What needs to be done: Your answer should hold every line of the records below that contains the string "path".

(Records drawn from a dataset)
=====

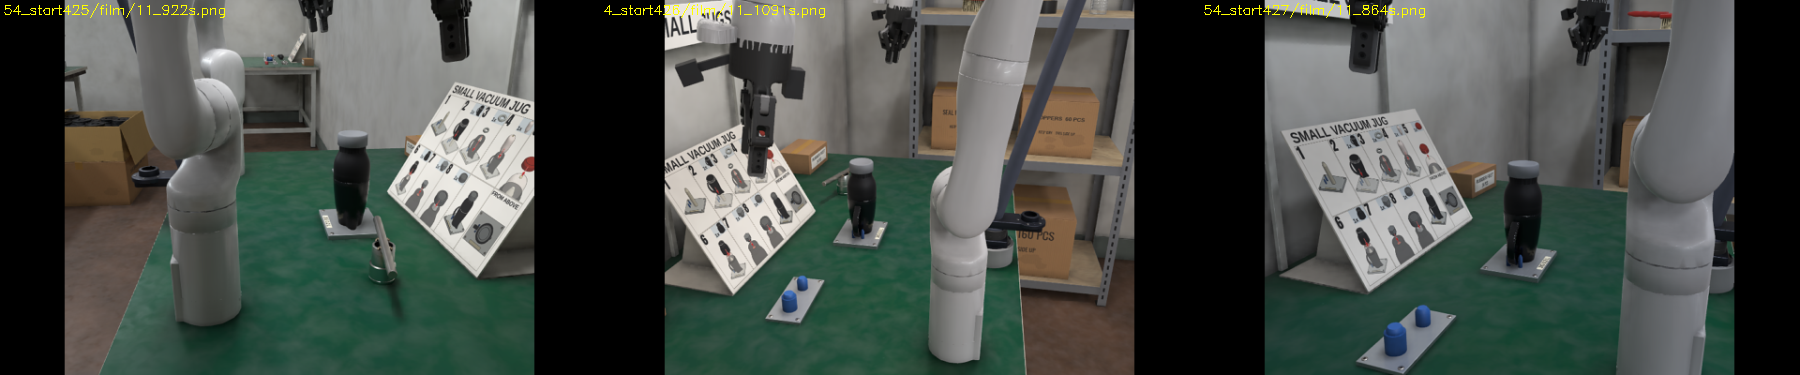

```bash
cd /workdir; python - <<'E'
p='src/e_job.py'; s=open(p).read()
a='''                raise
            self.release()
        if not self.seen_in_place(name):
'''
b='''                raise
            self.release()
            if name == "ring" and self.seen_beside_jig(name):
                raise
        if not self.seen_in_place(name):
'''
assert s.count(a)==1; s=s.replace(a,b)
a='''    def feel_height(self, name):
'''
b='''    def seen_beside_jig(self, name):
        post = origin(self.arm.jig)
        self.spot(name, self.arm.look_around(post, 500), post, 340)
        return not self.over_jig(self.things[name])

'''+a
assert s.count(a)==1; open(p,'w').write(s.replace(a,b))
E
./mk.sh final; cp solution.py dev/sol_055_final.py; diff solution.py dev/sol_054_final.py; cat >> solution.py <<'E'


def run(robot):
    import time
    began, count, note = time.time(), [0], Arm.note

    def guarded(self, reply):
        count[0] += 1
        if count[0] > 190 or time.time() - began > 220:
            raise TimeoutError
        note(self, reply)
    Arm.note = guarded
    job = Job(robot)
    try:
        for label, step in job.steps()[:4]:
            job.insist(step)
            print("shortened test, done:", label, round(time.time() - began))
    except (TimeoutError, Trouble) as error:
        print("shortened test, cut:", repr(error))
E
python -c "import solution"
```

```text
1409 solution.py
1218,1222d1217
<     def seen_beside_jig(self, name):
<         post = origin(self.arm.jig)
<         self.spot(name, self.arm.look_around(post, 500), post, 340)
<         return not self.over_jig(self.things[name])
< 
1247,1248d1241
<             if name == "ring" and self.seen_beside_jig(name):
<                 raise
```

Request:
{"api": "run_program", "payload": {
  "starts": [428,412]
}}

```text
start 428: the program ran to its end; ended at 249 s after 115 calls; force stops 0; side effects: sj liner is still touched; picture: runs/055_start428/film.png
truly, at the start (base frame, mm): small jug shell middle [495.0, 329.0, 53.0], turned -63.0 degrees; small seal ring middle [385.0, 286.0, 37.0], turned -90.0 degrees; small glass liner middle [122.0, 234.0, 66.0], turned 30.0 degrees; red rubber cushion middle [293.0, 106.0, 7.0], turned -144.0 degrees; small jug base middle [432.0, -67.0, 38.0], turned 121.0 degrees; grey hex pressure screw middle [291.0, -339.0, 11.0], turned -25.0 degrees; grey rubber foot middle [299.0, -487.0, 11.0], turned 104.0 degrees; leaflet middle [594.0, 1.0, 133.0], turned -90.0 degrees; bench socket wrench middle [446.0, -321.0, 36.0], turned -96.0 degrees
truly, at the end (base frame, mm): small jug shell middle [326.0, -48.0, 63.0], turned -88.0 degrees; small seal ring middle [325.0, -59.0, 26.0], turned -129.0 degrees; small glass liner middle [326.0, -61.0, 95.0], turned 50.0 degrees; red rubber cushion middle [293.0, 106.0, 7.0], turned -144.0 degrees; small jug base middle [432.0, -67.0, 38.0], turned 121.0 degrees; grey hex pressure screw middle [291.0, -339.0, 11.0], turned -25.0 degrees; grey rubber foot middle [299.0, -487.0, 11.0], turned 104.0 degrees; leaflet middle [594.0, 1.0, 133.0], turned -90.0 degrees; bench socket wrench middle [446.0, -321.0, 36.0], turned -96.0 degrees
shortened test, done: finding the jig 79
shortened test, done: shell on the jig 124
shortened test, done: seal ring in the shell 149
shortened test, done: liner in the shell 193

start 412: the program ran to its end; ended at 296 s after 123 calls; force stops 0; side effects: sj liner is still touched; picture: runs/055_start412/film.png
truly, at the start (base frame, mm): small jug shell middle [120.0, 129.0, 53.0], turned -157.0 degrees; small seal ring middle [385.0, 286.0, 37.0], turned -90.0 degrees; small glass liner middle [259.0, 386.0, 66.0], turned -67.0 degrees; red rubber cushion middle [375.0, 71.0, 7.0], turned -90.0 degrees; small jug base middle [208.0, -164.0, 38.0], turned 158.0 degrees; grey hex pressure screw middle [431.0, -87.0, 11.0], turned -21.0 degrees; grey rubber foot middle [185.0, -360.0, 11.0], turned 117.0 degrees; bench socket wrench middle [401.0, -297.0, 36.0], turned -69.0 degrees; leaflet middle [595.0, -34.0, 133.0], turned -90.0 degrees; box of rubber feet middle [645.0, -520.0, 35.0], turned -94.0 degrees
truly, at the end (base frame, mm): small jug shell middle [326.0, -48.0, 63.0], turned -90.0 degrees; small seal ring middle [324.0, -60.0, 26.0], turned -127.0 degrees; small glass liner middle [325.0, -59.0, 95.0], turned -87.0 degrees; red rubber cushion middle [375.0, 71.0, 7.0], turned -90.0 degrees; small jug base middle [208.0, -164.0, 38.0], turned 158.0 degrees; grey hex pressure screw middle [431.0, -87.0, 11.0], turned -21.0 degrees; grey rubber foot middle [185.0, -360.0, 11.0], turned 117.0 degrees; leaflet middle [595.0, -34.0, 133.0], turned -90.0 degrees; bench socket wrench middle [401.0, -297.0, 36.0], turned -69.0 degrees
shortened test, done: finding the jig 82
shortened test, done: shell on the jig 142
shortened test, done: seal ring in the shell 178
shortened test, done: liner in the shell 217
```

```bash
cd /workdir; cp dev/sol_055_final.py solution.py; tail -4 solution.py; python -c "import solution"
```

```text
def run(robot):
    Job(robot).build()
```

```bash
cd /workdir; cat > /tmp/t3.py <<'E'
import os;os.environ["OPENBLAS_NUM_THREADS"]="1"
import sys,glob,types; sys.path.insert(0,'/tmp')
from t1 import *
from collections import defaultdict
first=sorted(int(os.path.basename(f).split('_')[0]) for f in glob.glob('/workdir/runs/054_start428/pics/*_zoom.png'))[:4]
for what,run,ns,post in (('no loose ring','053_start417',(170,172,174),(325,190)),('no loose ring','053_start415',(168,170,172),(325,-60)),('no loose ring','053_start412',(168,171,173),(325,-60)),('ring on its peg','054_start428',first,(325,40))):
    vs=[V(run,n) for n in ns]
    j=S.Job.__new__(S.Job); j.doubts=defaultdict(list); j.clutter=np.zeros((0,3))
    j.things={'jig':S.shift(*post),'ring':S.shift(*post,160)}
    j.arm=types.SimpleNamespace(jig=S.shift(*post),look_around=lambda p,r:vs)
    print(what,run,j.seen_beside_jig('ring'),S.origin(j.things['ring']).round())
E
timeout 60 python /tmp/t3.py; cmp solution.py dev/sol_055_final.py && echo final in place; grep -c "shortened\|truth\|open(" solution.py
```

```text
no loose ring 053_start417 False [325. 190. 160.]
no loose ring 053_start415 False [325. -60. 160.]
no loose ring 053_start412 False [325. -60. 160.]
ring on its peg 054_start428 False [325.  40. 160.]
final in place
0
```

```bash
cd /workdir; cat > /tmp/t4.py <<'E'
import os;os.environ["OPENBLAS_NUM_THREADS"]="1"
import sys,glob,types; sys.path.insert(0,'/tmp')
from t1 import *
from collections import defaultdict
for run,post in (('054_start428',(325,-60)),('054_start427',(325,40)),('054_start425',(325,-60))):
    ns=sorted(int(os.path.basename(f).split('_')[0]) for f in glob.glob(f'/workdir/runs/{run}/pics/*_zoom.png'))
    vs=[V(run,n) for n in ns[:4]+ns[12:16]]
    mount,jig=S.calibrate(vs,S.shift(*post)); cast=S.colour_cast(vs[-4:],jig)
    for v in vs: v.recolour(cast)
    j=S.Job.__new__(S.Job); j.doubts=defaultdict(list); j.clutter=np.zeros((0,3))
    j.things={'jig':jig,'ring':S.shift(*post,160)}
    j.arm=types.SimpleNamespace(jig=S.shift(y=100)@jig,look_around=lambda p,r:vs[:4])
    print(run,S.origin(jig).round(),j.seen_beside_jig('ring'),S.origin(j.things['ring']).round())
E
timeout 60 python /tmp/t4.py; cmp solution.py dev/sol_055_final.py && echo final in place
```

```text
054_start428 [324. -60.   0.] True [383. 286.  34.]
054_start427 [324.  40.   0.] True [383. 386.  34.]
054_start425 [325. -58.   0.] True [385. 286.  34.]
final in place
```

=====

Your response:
import sys,glob,types; sys.path.insert(0,'/tmp')
first=sorted(int(os.path.basename(f).split('_')[0]) for f in glob.glob('/workdir/runs/054_start428/pics/*_zoom.png'))[:4]
import sys,glob,types; sys.path.insert(0,'/tmp')
    ns=sorted(int(os.path.basename(f).split('_')[0]) for f in glob.glob(f'/workdir/runs/{run}/pics/*_zoom.png'))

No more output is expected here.